Questions: The effects of competitive inhibitors can be diluted out by substrate but those of uncompetitive and mixed inhibitors cannot.
Transcript text: The effects of competitive inhibitors can be diluted out by substrate but those of uncompetitive and mixed inhibitors cannot.
Solution
The answer is True.
Explanation:
Competitive inhibitors bind to the active site of an enzyme, competing directly with the substrate. As the concentration of the substrate increases, it can outcompete the inhibitor for the active site, thereby diluting the effect of the competitive inhibitor.
Uncompetitive inhibitors, on the other hand, bind only to the enzyme-substrate complex, not to the free enzyme.
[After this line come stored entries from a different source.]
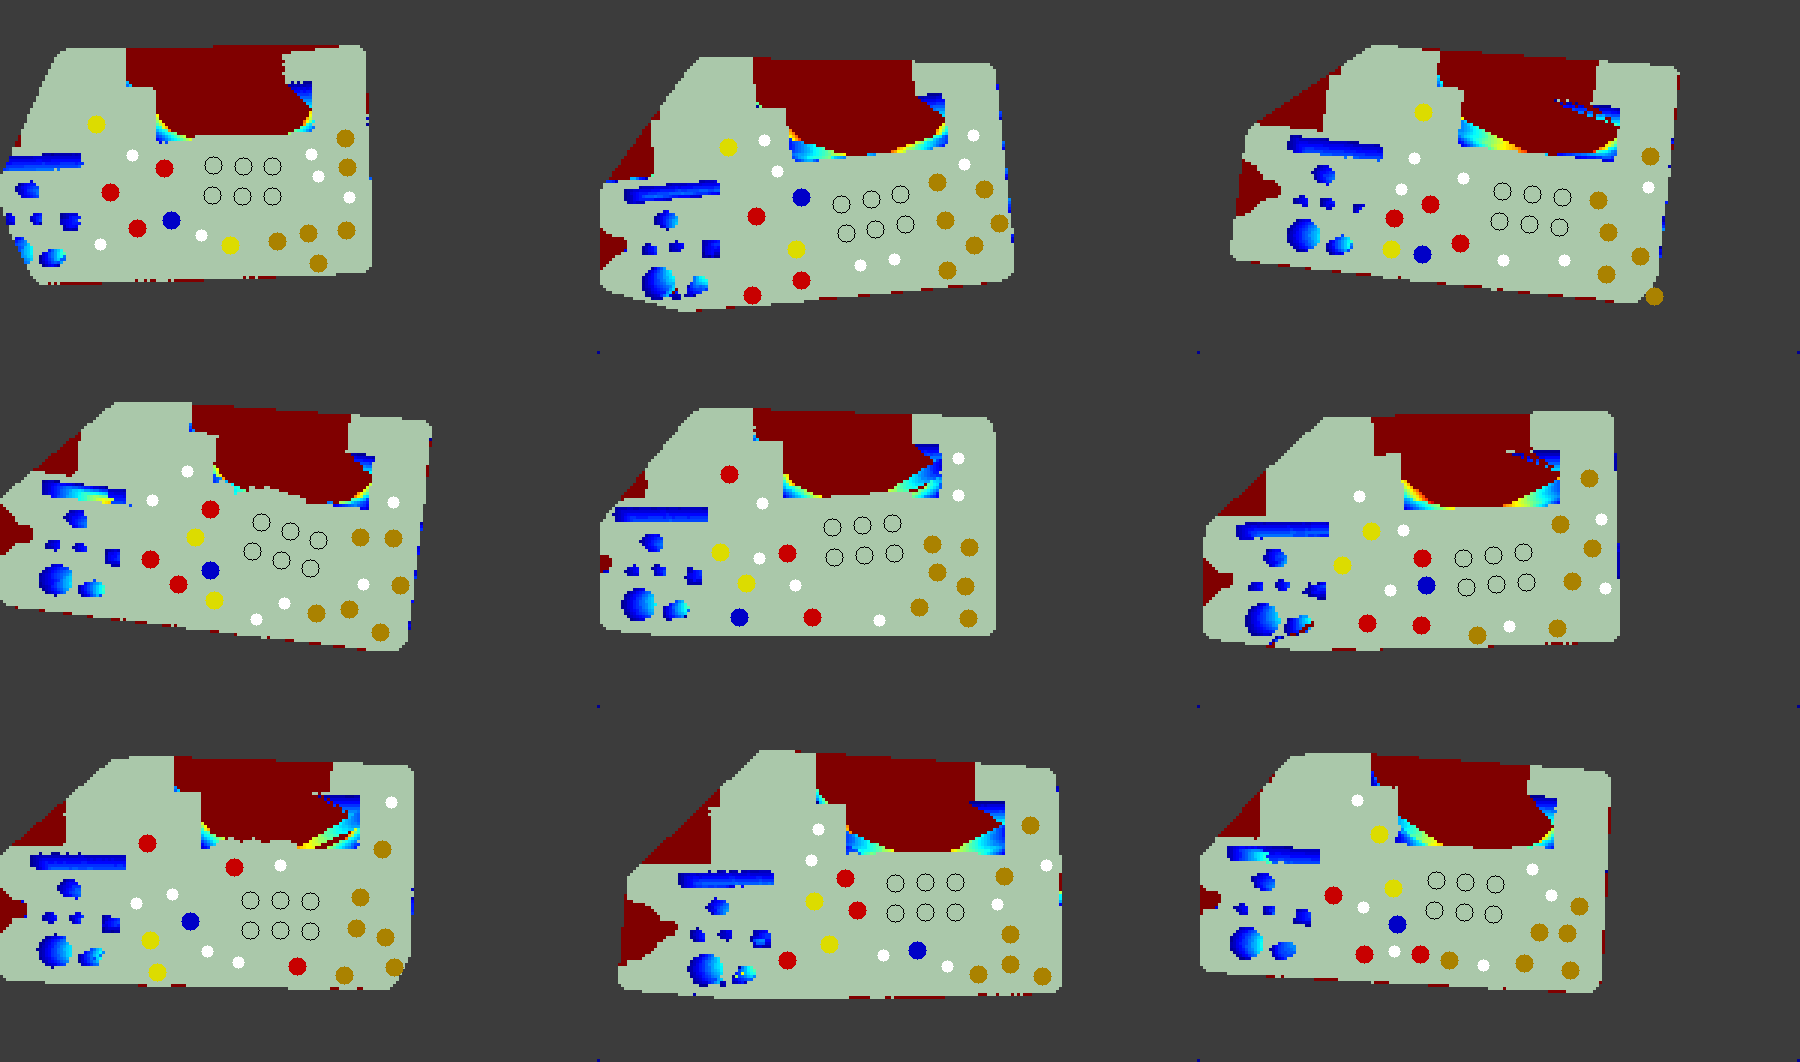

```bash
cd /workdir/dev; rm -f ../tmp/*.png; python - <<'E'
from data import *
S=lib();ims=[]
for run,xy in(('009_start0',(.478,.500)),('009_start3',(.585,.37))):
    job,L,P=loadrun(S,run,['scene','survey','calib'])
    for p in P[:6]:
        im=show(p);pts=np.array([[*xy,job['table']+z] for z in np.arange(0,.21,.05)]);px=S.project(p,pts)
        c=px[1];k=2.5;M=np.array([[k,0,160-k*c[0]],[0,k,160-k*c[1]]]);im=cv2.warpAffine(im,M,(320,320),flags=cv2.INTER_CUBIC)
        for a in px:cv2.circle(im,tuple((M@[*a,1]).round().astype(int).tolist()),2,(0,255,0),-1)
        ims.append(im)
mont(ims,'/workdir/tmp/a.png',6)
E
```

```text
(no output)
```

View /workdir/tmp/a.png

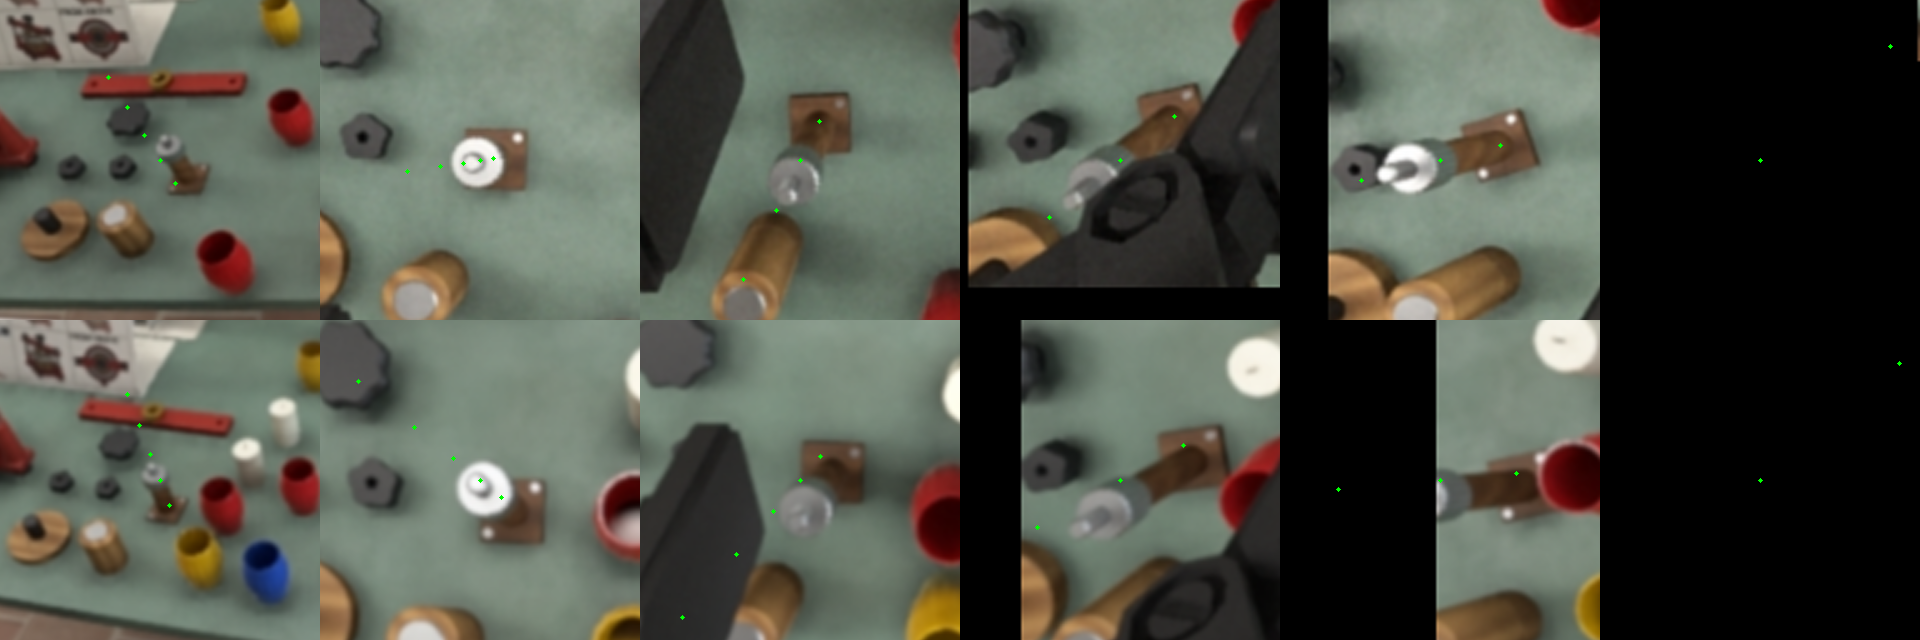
Increasing the substrate concentration does not affect the binding of uncompetitive inhibitors because they only bind after the substrate has already bound to the enzyme.
Mixed inhibitors can bind to both the free enzyme and the enzyme-substrate complex, but their effects are not simply diluted out by increasing substrate concentration. The presence of the inhibitor affects both the binding of the substrate and the catalytic activity of the enzyme, making it impossible to completely overcome the inhibition by merely increasing the substrate concentration.
Therefore, the statement that the effects of competitive inhibitors can be diluted out by substrate but those of uncompetitive and mixed inhibitors cannot is true.